The court held “The trial judge’s insistence on applying the 2021 stipulation to the 2023 trial was an abuse of discretion. The main impetus for the stipulation was to avoid a postponement so the case could proceed to trial and be resolved. An implied condition in an agreement is a condition that is not explicitly stated but is inferred from the conduct of the parties or the circumstances surrounding the agreement. The implied condition here was that the trial would conclude, and a final judgment would issue, within a reasonable time. A ‘presumptively reasonable’ time period for the completion of a contested domestic relations case is ‘180 days (filing to final disposition).’ Fla. R. Gen. Prac. & Jud. Admin. 2.250(a)(1)(C)ii. Starting a trial anew over two years after the trial had begun and over four years after the case had been filed is so clearly unreasonable that it could not have been contemplated by the parties back in 2021.”

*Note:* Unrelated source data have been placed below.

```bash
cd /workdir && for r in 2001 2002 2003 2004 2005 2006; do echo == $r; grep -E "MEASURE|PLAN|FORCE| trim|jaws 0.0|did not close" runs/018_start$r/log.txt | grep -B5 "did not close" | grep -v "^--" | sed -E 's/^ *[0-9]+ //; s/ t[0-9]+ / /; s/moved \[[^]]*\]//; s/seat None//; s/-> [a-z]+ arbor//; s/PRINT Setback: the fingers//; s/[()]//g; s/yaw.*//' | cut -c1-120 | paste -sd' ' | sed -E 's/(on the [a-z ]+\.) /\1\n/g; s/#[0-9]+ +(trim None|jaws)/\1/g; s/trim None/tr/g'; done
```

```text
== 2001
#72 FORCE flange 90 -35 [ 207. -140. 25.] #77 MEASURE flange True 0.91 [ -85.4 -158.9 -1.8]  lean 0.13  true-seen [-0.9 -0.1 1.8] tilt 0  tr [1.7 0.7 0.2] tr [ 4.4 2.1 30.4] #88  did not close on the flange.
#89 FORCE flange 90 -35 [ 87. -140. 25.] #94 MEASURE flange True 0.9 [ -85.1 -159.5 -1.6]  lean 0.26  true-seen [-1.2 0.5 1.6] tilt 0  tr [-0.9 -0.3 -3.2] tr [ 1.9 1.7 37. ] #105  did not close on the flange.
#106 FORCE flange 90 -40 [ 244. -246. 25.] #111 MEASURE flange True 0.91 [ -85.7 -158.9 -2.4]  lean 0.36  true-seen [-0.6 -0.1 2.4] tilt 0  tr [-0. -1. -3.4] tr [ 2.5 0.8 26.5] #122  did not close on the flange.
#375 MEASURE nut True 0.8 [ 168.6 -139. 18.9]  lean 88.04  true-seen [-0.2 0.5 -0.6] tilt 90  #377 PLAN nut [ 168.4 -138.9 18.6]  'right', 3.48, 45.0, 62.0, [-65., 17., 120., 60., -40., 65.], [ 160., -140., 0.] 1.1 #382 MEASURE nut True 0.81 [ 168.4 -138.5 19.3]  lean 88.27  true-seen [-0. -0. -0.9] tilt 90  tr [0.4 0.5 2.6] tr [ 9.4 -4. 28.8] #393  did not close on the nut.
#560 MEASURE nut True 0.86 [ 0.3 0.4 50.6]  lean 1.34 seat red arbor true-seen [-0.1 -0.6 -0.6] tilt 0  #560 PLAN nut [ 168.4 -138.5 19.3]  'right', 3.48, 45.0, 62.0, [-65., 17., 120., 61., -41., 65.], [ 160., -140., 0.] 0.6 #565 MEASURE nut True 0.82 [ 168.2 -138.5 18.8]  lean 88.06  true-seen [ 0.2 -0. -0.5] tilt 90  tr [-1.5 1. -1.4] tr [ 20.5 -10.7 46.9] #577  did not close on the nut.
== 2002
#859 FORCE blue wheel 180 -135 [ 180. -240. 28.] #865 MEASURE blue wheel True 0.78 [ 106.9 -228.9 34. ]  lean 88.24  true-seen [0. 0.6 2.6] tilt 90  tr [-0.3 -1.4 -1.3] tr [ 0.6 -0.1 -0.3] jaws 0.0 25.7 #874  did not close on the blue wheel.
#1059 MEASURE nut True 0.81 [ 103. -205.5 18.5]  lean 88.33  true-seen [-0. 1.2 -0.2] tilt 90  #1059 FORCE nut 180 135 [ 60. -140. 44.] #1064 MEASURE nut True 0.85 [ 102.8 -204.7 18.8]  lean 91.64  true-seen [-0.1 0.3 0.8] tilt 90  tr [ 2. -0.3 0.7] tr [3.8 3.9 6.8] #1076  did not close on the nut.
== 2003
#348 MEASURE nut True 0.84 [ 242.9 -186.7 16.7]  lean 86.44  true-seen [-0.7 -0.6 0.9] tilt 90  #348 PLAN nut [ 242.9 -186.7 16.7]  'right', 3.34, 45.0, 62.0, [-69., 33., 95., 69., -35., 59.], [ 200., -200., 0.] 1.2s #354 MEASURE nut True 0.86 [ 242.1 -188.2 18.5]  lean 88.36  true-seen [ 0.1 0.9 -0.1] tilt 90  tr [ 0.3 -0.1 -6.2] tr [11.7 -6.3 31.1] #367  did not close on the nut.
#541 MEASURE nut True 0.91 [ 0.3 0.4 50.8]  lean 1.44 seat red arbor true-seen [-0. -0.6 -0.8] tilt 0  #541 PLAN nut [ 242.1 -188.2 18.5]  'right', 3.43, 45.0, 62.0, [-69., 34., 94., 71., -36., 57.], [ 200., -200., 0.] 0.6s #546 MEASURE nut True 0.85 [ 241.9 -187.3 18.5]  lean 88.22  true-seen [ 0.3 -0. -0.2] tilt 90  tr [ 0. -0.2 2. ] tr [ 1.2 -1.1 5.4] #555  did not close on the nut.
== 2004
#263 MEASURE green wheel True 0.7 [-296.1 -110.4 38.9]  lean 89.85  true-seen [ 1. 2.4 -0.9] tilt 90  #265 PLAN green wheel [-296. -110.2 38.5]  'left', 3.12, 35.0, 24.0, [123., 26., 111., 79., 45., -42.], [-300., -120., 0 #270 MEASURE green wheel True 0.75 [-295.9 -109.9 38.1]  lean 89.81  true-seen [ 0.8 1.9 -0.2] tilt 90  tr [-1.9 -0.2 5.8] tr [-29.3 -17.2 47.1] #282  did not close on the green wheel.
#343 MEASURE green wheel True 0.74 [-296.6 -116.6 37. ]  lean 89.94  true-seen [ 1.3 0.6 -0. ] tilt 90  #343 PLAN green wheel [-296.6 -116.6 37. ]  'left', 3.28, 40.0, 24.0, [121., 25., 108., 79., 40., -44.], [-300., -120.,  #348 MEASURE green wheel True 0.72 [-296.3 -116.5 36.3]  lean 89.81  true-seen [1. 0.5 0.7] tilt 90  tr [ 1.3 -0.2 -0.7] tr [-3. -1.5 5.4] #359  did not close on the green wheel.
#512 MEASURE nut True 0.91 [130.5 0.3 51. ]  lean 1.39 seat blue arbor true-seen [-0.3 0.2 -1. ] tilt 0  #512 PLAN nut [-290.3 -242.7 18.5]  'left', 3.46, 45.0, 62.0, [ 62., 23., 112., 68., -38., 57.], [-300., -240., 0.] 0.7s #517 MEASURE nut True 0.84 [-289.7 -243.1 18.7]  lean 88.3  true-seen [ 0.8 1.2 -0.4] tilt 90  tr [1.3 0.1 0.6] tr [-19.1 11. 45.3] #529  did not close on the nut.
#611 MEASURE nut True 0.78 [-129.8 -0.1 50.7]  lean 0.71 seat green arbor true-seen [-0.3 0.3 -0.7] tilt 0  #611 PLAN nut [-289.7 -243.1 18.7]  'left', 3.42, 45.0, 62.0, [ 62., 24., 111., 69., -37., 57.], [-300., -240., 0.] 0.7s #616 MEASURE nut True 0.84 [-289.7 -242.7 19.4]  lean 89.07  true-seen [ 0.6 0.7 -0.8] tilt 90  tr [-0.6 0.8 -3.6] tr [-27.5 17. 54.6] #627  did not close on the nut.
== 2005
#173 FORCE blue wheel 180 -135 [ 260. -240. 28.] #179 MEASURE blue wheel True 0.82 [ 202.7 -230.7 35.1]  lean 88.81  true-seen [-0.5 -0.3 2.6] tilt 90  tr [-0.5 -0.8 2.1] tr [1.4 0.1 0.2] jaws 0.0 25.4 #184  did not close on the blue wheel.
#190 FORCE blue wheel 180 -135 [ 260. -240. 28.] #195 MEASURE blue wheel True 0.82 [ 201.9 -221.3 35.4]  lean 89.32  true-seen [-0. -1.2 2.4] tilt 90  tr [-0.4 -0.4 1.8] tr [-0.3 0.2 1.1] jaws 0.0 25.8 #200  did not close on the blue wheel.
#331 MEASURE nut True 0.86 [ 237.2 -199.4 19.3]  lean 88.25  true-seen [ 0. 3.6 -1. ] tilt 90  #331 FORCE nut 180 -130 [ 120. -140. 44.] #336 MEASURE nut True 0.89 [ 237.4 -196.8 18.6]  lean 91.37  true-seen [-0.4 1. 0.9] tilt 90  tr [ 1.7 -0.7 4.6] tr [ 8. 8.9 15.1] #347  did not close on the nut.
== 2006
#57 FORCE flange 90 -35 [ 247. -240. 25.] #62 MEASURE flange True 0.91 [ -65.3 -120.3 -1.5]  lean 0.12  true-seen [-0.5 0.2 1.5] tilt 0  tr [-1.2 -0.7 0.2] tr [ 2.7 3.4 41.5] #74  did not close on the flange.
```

The court also reversed the trial court’s denial of the former wife’s request for attorney’s fees and costs noting “The husband’s net income is over three times greater than the wife’s net income, and the husband possesses more liquid assets. After an equalizing payment based on the marital home’s $600,000 valuation, the wife was left with assets worth $203,921 and debts and attorney’s fees obligations of over $200,000.” Last, regarding alimony, the court reversed, holding “We note that the circuit court erred in relying on the husband’s expert to compute the amount of alimony. In calculating the wife’s need, the expert gave inadequate consideration to the standard of living enjoyed by the wife during the marriage and too much weight to her lifestyle in Iowa post-separation. Also, the expert’s calculation of the wife’s income was in error, as he used 40 hours of work for 52 weeks,4 when the wife testified that her employer did not provide more than 33 hours. We reverse for the trial court to reconsider the wife’s income and to fully consider the wife’s lifestyle during the marriage along with the other factors under section 61.08(2), Florida Statues (2019), in determining alimony.”